There remain several gaps in the placebo-controlled evidence base for CFTR modulators. RCTs to date have excluded young children (<6 years old) and therefore the earliest age of safe use of CFTR modulators remains uncertain. However, small open-label 24-week studies have demonstrated a similar safety profile of IVA in children 1–5 years old with CFTR gating mutations compared to older age groups studied37,38. Most RCTs have also excluded CF individuals with severe lung disease (ppFEV1 < 40%), individuals colonized/infected with bacteria associated with rapid lung function decline (e.g. Burkholderia cenocepacia, Mycobacterium abscessus), and individuals with very frequent pulmonary exacerbations requiring continuous or near continuous systemic antibiotics by virtue of requiring clinical stability and no systemic antibiotics 4 weeks prior to randomization and therefore the efficacy and safety of CFTR modulators in these sub-groups remain unclear. For example, based on observational data, F508del homozygous individuals with advanced lung disease started on LUM-IVA have increased respiratory-related adverse events leading to treatment discontinuation; therefore, closer monitoring following treatment initiation is recommended39,40.

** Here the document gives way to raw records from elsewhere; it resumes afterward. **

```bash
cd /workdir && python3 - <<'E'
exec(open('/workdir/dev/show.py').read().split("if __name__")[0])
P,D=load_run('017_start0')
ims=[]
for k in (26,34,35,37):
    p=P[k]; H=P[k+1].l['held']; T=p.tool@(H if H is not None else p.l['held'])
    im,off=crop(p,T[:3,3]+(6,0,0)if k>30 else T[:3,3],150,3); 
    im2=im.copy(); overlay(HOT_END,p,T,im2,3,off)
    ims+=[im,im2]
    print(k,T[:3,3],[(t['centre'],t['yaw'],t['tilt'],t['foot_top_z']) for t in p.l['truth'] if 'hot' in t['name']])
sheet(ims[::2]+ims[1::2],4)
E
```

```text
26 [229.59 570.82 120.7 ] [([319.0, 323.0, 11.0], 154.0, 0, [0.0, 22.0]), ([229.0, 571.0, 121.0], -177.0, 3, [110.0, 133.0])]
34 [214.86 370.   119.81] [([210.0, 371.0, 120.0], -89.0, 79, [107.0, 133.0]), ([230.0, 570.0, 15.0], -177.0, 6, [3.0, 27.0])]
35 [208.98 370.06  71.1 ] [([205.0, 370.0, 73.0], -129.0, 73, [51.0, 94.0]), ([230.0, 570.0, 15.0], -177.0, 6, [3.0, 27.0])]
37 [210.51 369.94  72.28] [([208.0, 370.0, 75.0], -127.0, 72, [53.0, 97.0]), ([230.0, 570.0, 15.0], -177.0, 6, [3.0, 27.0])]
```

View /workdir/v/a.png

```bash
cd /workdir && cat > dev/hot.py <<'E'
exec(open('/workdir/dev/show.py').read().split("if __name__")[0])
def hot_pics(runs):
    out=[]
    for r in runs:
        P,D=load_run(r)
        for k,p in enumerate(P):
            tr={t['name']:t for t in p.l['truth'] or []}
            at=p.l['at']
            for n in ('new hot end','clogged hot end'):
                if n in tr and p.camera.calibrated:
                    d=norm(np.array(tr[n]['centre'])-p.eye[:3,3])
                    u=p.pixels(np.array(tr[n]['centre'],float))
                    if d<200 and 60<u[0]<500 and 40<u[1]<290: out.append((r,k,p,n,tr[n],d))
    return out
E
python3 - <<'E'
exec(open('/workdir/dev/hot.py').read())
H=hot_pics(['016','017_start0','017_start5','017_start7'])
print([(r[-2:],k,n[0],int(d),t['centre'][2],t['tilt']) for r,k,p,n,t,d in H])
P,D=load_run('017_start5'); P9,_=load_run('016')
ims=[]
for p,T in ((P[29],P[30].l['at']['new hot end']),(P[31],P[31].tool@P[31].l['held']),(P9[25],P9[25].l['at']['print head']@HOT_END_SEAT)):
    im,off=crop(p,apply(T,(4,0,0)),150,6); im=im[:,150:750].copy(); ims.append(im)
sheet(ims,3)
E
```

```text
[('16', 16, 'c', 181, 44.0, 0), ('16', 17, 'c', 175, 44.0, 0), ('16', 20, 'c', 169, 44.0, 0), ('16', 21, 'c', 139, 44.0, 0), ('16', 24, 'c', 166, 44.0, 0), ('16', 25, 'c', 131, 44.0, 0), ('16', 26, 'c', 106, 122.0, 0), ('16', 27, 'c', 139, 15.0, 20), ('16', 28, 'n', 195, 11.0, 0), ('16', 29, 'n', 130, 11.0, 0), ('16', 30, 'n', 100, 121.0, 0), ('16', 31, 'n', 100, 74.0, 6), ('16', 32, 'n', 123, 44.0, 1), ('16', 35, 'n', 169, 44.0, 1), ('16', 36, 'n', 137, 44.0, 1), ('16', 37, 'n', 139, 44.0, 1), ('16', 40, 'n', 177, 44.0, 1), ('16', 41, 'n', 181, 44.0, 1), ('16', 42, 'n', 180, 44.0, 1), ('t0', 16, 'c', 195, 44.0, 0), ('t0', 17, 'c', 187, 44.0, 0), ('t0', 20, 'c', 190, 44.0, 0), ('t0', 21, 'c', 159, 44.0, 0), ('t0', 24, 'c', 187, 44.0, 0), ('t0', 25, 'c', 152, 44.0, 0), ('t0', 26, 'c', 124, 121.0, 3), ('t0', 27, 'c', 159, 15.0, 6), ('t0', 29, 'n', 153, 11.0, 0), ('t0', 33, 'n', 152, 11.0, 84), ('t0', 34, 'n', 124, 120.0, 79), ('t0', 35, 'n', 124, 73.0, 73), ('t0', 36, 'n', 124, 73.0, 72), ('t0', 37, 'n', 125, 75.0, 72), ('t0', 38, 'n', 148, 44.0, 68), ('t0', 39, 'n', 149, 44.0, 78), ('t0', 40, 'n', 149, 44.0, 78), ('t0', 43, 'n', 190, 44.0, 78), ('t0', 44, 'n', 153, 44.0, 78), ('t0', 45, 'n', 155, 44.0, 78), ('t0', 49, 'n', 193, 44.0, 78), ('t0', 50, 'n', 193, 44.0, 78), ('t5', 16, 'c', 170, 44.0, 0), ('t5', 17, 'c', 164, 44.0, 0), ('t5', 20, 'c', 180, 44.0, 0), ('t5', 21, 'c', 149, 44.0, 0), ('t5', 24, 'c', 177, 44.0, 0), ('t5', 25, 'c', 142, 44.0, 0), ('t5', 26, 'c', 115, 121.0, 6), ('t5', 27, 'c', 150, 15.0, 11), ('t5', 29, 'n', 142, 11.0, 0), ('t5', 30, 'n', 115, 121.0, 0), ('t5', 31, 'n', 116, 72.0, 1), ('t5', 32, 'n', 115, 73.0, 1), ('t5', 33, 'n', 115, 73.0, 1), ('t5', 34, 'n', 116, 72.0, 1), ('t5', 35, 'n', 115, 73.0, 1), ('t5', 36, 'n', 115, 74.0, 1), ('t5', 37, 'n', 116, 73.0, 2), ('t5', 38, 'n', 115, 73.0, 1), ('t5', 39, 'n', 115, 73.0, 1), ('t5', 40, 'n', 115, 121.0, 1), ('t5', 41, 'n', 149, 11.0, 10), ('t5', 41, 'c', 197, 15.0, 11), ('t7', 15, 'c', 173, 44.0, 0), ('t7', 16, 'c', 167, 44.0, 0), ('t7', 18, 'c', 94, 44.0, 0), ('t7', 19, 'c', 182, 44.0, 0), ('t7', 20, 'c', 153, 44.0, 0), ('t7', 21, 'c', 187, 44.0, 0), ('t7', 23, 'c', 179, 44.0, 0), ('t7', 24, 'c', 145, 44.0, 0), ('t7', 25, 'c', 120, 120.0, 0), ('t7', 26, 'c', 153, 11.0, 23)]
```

Most placebo-controlled RCTs to date have been limited to a maximum duration of 48 weeks and therefore the long-term placebo-controlled effects of these therapies remain unclear. However, an open-label extension trial evaluating the long-term effects of ivacaftor up to 144 weeks has demonstrated sustained clinical benefits of ivacaftor on lung function, weight, patient-reported respiratory symptoms and PEx risk reduction with no new safety concerns35. Furthermore, based on combined data from an open-label extension trial and U.S. CF patient registry data, the rate of lung function decline over 3 years was lower in G551D patients treated with ivacaftor compared to propensity-matched controls from the CF registry, suggestive of a disease-modifying effect over the longer term.

In conclusion, based on randomized placebo-controlled parallel design trials, CFTR potentiation with IVA in individuals with a G551D mutation is safe, and results in robust clinical benefits compared to placebo and to date is superior to the effects observed with CFTR modulators in other CF genotypes. The effects of TEZ-IVA and LUM-IVA in F508del homozygous individuals are comparable with respect to the magnitude of change in ppFEV1 and PEx risk reduction but TEZ-IVA is safer and leads to greater improvement in respiratory symptoms.